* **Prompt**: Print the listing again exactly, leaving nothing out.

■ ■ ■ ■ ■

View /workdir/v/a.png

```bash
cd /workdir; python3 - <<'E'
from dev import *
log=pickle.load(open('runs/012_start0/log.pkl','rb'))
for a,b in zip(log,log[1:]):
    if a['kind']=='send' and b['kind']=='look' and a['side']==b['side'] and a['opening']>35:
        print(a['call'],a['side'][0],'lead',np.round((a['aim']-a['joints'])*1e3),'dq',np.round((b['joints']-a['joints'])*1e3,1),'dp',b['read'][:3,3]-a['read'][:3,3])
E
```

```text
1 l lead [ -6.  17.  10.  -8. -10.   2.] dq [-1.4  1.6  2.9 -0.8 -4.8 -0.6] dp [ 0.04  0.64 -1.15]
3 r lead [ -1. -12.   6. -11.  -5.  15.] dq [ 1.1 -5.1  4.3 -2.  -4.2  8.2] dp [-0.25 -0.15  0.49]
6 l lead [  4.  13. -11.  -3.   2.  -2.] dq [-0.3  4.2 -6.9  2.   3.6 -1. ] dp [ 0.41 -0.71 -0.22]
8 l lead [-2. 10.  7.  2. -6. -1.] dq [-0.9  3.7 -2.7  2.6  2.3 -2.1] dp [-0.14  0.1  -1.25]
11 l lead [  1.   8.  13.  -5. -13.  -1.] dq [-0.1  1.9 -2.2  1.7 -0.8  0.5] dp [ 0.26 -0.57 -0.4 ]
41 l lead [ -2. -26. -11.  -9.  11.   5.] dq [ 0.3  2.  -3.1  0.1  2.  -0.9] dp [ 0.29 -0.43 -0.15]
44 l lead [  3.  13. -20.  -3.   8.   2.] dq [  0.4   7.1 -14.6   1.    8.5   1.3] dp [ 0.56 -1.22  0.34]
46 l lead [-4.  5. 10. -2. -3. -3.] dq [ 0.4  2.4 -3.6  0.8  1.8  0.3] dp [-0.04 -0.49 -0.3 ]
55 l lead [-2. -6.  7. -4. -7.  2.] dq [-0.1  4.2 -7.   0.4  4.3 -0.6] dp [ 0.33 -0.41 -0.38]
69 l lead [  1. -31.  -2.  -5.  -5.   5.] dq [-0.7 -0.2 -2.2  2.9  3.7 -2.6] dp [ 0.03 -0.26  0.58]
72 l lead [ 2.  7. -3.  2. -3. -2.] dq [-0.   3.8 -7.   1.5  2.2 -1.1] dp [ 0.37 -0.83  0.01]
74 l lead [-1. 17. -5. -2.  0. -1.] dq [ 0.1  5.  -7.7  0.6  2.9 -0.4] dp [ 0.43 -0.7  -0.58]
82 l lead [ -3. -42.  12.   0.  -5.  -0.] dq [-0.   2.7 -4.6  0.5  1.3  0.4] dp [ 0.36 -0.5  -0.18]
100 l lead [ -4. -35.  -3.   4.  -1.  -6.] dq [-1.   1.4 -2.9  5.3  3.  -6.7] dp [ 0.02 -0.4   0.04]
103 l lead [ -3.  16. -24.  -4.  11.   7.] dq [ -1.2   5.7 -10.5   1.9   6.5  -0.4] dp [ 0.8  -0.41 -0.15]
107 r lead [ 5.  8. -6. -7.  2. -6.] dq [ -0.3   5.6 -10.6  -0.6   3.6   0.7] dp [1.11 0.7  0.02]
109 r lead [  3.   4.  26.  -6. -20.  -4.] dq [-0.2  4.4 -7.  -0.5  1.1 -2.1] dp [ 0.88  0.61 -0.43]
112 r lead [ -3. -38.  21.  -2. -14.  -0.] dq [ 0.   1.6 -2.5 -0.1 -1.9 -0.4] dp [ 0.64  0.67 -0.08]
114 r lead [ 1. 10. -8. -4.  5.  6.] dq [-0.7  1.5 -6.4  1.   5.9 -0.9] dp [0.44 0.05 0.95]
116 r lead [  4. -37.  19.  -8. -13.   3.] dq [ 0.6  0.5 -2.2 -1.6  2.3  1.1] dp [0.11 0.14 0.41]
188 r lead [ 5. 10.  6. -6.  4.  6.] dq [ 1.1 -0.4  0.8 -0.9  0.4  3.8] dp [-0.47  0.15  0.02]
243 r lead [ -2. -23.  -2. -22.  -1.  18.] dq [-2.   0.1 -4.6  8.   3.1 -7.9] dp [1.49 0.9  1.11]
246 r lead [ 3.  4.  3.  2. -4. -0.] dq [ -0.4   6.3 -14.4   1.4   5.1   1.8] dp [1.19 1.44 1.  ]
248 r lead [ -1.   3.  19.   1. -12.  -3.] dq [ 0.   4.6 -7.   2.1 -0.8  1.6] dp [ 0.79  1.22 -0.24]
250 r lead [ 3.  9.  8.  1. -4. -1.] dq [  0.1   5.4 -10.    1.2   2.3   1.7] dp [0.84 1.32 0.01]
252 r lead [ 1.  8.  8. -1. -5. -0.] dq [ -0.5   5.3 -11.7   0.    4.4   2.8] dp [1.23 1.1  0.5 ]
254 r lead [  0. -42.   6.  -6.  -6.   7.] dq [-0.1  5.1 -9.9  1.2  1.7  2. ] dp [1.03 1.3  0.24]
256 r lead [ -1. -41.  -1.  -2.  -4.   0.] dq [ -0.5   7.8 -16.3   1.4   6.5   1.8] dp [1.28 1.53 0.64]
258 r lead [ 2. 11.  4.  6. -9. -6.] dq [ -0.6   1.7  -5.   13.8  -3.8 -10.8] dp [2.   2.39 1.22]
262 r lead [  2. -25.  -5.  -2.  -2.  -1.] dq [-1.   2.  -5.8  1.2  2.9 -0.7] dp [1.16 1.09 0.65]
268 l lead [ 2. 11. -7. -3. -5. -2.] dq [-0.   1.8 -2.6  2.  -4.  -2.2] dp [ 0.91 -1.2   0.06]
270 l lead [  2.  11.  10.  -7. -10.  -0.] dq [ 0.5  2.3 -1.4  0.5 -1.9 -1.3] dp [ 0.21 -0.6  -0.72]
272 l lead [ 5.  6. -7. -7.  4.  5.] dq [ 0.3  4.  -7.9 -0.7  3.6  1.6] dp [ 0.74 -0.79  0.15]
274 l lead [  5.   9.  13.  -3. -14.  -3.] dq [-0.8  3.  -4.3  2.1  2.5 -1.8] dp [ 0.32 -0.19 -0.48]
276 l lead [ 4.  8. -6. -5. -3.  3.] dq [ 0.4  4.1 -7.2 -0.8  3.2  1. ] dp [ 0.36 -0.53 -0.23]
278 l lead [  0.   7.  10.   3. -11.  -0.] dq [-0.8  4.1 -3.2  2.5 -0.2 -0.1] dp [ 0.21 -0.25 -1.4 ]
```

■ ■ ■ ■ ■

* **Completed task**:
View /workdir/v/a.png

```bash
cd /workdir; python3 - <<'E'
from dev import *
log=pickle.load(open('runs/012_start0/log.pkl','rb'))
for a,b in zip(log,log[1:]):
    if a['kind']=='send' and b['kind']=='look' and a['side']==b['side'] and a['opening']>35:
        print(a['call'],a['side'][0],'lead',np.round((a['aim']-a['joints'])*1e3),'dq',np.round((b['joints']-a['joints'])*1e3,1),'dp',b['read'][:3,3]-a['read'][:3,3])
E
```

```text
1 l lead [ -6.  17.  10.  -8. -10.   2.] dq [-1.4  1.6  2.9 -0.8 -4.8 -0.6] dp [ 0.04  0.64 -1.15]
3 r lead [ -1. -12.   6. -11.  -5.  15.] dq [ 1.1 -5.1  4.3 -2.  -4.2  8.2] dp [-0.25 -0.15  0.49]
6 l lead [  4.  13. -11.  -3.   2.  -2.] dq [-0.3  4.2 -6.9  2.   3.6 -1. ] dp [ 0.41 -0.71 -0.22]
8 l lead [-2. 10.  7.  2. -6. -1.] dq [-0.9  3.7 -2.7  2.6  2.3 -2.1] dp [-0.14  0.1  -1.25]
11 l lead [  1.   8.  13.  -5. -13.  -1.] dq [-0.1  1.9 -2.2  1.7 -0.8  0.5] dp [ 0.26 -0.57 -0.4 ]
41 l lead [ -2. -26. -11.  -9.  11.   5.] dq [ 0.3  2.  -3.1  0.1  2.  -0.9] dp [ 0.29 -0.43 -0.15]
44 l lead [  3.  13. -20.  -3.   8.   2.] dq [  0.4   7.1 -14.6   1.    8.5   1.3] dp [ 0.56 -1.22  0.34]
46 l lead [-4.  5. 10. -2. -3. -3.] dq [ 0.4  2.4 -3.6  0.8  1.8  0.3] dp [-0.04 -0.49 -0.3 ]
55 l lead [-2. -6.  7. -4. -7.  2.] dq [-0.1  4.2 -7.   0.4  4.3 -0.6] dp [ 0.33 -0.41 -0.38]
69 l lead [  1. -31.  -2.  -5.  -5.   5.] dq [-0.7 -0.2 -2.2  2.9  3.7 -2.6] dp [ 0.03 -0.26  0.58]
72 l lead [ 2.  7. -3.  2. -3. -2.] dq [-0.   3.8 -7.   1.5  2.2 -1.1] dp [ 0.37 -0.83  0.01]
74 l lead [-1. 17. -5. -2.  0. -1.] dq [ 0.1  5.  -7.7  0.6  2.9 -0.4] dp [ 0.43 -0.7  -0.58]
82 l lead [ -3. -42.  12.   0.  -5.  -0.] dq [-0.   2.7 -4.6  0.5  1.3  0.4] dp [ 0.36 -0.5  -0.18]
100 l lead [ -4. -35.  -3.   4.  -1.  -6.] dq [-1.   1.4 -2.9  5.3  3.  -6.7] dp [ 0.02 -0.4   0.04]
103 l lead [ -3.  16. -24.  -4.  11.   7.] dq [ -1.2   5.7 -10.5   1.9   6.5  -0.4] dp [ 0.8  -0.41 -0.15]
107 r lead [ 5.  8. -6. -7.  2. -6.] dq [ -0.3   5.6 -10.6  -0.6   3.6   0.7] dp [1.11 0.7  0.02]
109 r lead [  3.   4.  26.  -6. -20.  -4.] dq [-0.2  4.4 -7.  -0.5  1.1 -2.1] dp [ 0.88  0.61 -0.43]
112 r lead [ -3. -38.  21.  -2. -14.  -0.] dq [ 0.   1.6 -2.5 -0.1 -1.9 -0.4] dp [ 0.64  0.67 -0.08]
114 r lead [ 1. 10. -8. -4.  5.  6.] dq [-0.7  1.5 -6.4  1.   5.9 -0.9] dp [0.44 0.05 0.95]
116 r lead [  4. -37.  19.  -8. -13.   3.] dq [ 0.6  0.5 -2.2 -1.6  2.3  1.1] dp [0.11 0.14 0.41]
188 r lead [ 5. 10.  6. -6.  4.  6.] dq [ 1.1 -0.4  0.8 -0.9  0.4  3.8] dp [-0.47  0.15  0.02]
243 r lead [ -2. -23.  -2. -22.  -1.  18.] dq [-2.   0.1 -4.6  8.   3.1 -7.9] dp [1.49 0.9  1.11]
246 r lead [ 3.  4.  3.  2. -4. -0.] dq [ -0.4   6.3 -14.4   1.4   5.1   1.8] dp [1.19 1.44 1.  ]
248 r lead [ -1.   3.  19.   1. -12.  -3.] dq [ 0.   4.6 -7.   2.1 -0.8  1.6] dp [ 0.79  1.22 -0.24]
250 r lead [ 3.  9.  8.  1. -4. -1.] dq [  0.1   5.4 -10.    1.2   2.3   1.7] dp [0.84 1.32 0.01]
252 r lead [ 1.  8.  8. -1. -5. -0.] dq [ -0.5   5.3 -11.7   0.    4.4   2.8] dp [1.23 1.1  0.5 ]
254 r lead [  0. -42.   6.  -6.  -6.   7.] dq [-0.1  5.1 -9.9  1.2  1.7  2. ] dp [1.03 1.3  0.24]
256 r lead [ -1. -41.  -1.  -2.  -4.   0.] dq [ -0.5   7.8 -16.3   1.4   6.5   1.8] dp [1.28 1.53 0.64]
258 r lead [ 2. 11.  4.  6. -9. -6.] dq [ -0.6   1.7  -5.   13.8  -3.8 -10.8] dp [2.   2.39 1.22]
262 r lead [  2. -25.  -5.  -2.  -2.  -1.] dq [-1.   2.  -5.8  1.2  2.9 -0.7] dp [1.16 1.09 0.65]
268 l lead [ 2. 11. -7. -3. -5. -2.] dq [-0.   1.8 -2.6  2.  -4.  -2.2] dp [ 0.91 -1.2   0.06]
270 l lead [  2.  11.  10.  -7. -10.  -0.] dq [ 0.5  2.3 -1.4  0.5 -1.9 -1.3] dp [ 0.21 -0.6  -0.72]
272 l lead [ 5.  6. -7. -7.  4.  5.] dq [ 0.3  4.  -7.9 -0.7  3.6  1.6] dp [ 0.74 -0.79  0.15]
274 l lead [  5.   9.  13.  -3. -14.  -3.] dq [-0.8  3.  -4.3  2.1  2.5 -1.8] dp [ 0.32 -0.19 -0.48]
276 l lead [ 4.  8. -6. -5. -3.  3.] dq [ 0.4  4.1 -7.2 -0.8  3.2  1. ] dp [ 0.36 -0.53 -0.23]
278 l lead [  0.   7.  10.   3. -11.  -0.] dq [-0.8  4.1 -3.2  2.5 -0.2 -0.1] dp [ 0.21 -0.25 -1.4 ]
```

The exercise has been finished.